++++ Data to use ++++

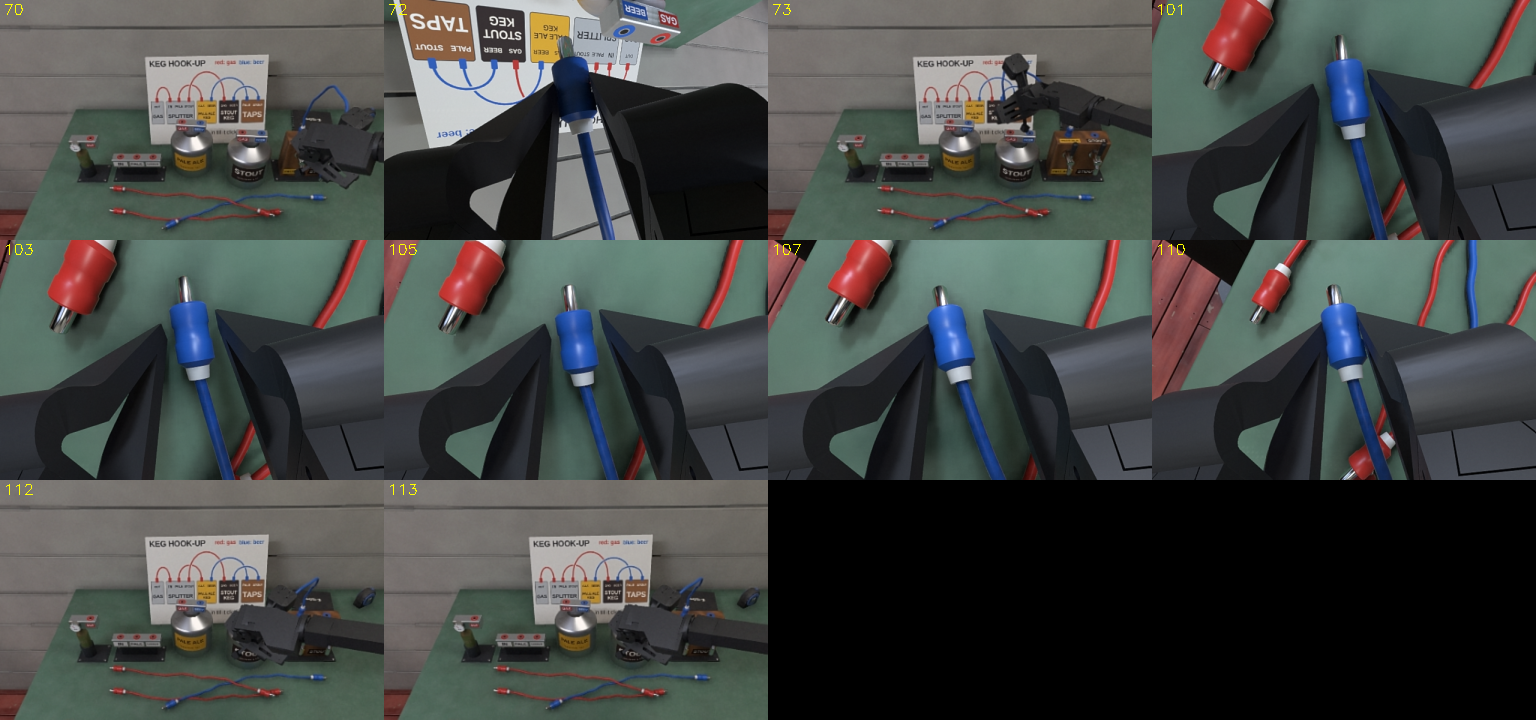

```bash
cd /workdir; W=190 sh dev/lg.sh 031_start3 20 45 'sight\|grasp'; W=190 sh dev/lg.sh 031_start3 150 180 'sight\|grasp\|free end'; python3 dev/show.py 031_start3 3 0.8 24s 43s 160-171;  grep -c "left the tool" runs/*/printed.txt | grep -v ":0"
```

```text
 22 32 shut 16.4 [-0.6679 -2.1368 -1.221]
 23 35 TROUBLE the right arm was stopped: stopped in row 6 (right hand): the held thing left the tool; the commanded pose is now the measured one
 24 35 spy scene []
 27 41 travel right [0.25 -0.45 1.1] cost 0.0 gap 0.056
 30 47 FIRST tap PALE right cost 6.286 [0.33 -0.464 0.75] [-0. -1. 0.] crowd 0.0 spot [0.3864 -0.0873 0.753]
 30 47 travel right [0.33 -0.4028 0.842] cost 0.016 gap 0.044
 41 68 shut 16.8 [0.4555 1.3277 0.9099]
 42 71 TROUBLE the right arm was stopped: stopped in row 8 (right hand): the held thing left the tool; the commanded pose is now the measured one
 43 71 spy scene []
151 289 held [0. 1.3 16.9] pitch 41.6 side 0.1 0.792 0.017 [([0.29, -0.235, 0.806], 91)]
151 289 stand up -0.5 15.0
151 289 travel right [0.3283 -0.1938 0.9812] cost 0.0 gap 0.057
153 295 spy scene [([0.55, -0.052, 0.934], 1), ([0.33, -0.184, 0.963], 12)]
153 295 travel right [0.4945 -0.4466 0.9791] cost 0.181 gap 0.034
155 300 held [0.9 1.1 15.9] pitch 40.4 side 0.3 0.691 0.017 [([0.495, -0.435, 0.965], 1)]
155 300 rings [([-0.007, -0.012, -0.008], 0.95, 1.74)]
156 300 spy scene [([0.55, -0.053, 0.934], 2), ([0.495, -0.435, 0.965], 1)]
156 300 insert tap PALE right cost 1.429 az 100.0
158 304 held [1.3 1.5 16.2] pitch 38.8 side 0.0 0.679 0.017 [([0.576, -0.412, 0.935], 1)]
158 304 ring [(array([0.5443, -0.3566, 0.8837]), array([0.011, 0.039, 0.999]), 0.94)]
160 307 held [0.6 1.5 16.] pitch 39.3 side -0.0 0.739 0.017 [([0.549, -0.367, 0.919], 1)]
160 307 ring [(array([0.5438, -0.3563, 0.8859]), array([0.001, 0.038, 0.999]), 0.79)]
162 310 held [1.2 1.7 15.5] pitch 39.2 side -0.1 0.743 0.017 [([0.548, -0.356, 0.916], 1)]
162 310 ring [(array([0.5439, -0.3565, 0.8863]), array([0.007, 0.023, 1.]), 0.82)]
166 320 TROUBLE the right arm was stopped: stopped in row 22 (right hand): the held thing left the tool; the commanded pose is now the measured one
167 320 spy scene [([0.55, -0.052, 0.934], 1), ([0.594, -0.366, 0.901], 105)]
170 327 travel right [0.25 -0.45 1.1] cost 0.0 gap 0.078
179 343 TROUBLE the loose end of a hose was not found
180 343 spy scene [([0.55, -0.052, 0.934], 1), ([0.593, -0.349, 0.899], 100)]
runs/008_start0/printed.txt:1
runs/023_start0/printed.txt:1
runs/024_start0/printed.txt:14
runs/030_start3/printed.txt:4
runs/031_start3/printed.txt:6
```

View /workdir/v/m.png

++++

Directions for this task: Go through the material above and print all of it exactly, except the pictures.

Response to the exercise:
```bash
cd /workdir; W=190 sh dev/lg.sh 031_start3 20 45 'sight\|grasp'; W=190 sh dev/lg.sh 031_start3 150 180 'sight\|grasp\|free end'; python3 dev/show.py 031_start3 3 0.8 24s 43s 160-171;  grep -c "left the tool" runs/*/printed.txt | grep -v ":0"
```

```text
 22 32 shut 16.4 [-0.6679 -2.1368 -1.221]
 23 35 TROUBLE the right arm was stopped: stopped in row 6 (right hand): the held thing left the tool; the commanded pose is now the measured one
 24 35 spy scene []
 27 41 travel right [0.25 -0.45 1.1] cost 0.0 gap 0.056
 30 47 FIRST tap PALE right cost 6.286 [0.33 -0.464 0.75] [-0. -1. 0.] crowd 0.0 spot [0.3864 -0.0873 0.753]
 30 47 travel right [0.33 -0.4028 0.842] cost 0.016 gap 0.044
 41 68 shut 16.8 [0.4555 1.3277 0.9099]
 42 71 TROUBLE the right arm was stopped: stopped in row 8 (right hand): the held thing left the tool; the commanded pose is now the measured one
 43 71 spy scene []
151 289 held [0. 1.3 16.9] pitch 41.6 side 0.1 0.792 0.017 [([0.29, -0.235, 0.806], 91)]
151 289 stand up -0.5 15.0
151 289 travel right [0.3283 -0.1938 0.9812] cost 0.0 gap 0.057
153 295 spy scene [([0.55, -0.052, 0.934], 1), ([0.33, -0.184, 0.963], 12)]
153 295 travel right [0.4945 -0.4466 0.9791] cost 0.181 gap 0.034
155 300 held [0.9 1.1 15.9] pitch 40.4 side 0.3 0.691 0.017 [([0.495, -0.435, 0.965], 1)]
155 300 rings [([-0.007, -0.012, -0.008], 0.95, 1.74)]
156 300 spy scene [([0.55, -0.053, 0.934], 2), ([0.495, -0.435, 0.965], 1)]
156 300 insert tap PALE right cost 1.429 az 100.0
158 304 held [1.3 1.5 16.2] pitch 38.8 side 0.0 0.679 0.017 [([0.576, -0.412, 0.935], 1)]
158 304 ring [(array([0.5443, -0.3566, 0.8837]), array([0.011, 0.039, 0.999]), 0.94)]
160 307 held [0.6 1.5 16.] pitch 39.3 side -0.0 0.739 0.017 [([0.549, -0.367, 0.919], 1)]
160 307 ring [(array([0.5438, -0.3563, 0.8859]), array([0.001, 0.038, 0.999]), 0.79)]
162 310 held [1.2 1.7 15.5] pitch 39.2 side -0.1 0.743 0.017 [([0.548, -0.356, 0.916], 1)]
162 310 ring [(array([0.5439, -0.3565, 0.8863]), array([0.007, 0.023, 1.]), 0.82)]
166 320 TROUBLE the right arm was stopped: stopped in row 22 (right hand): the held thing left the tool; the commanded pose is now the measured one
167 320 spy scene [([0.55, -0.052, 0.934], 1), ([0.594, -0.366, 0.901], 105)]
170 327 travel right [0.25 -0.45 1.1] cost 0.0 gap 0.078
179 343 TROUBLE the loose end of a hose was not found
180 343 spy scene [([0.55, -0.052, 0.934], 1), ([0.593, -0.349, 0.899], 100)]
runs/008_start0/printed.txt:1
runs/023_start0/printed.txt:1
runs/024_start0/printed.txt:14
runs/030_start3/printed.txt:4
runs/031_start3/printed.txt:6
```

View /workdir/v/m.png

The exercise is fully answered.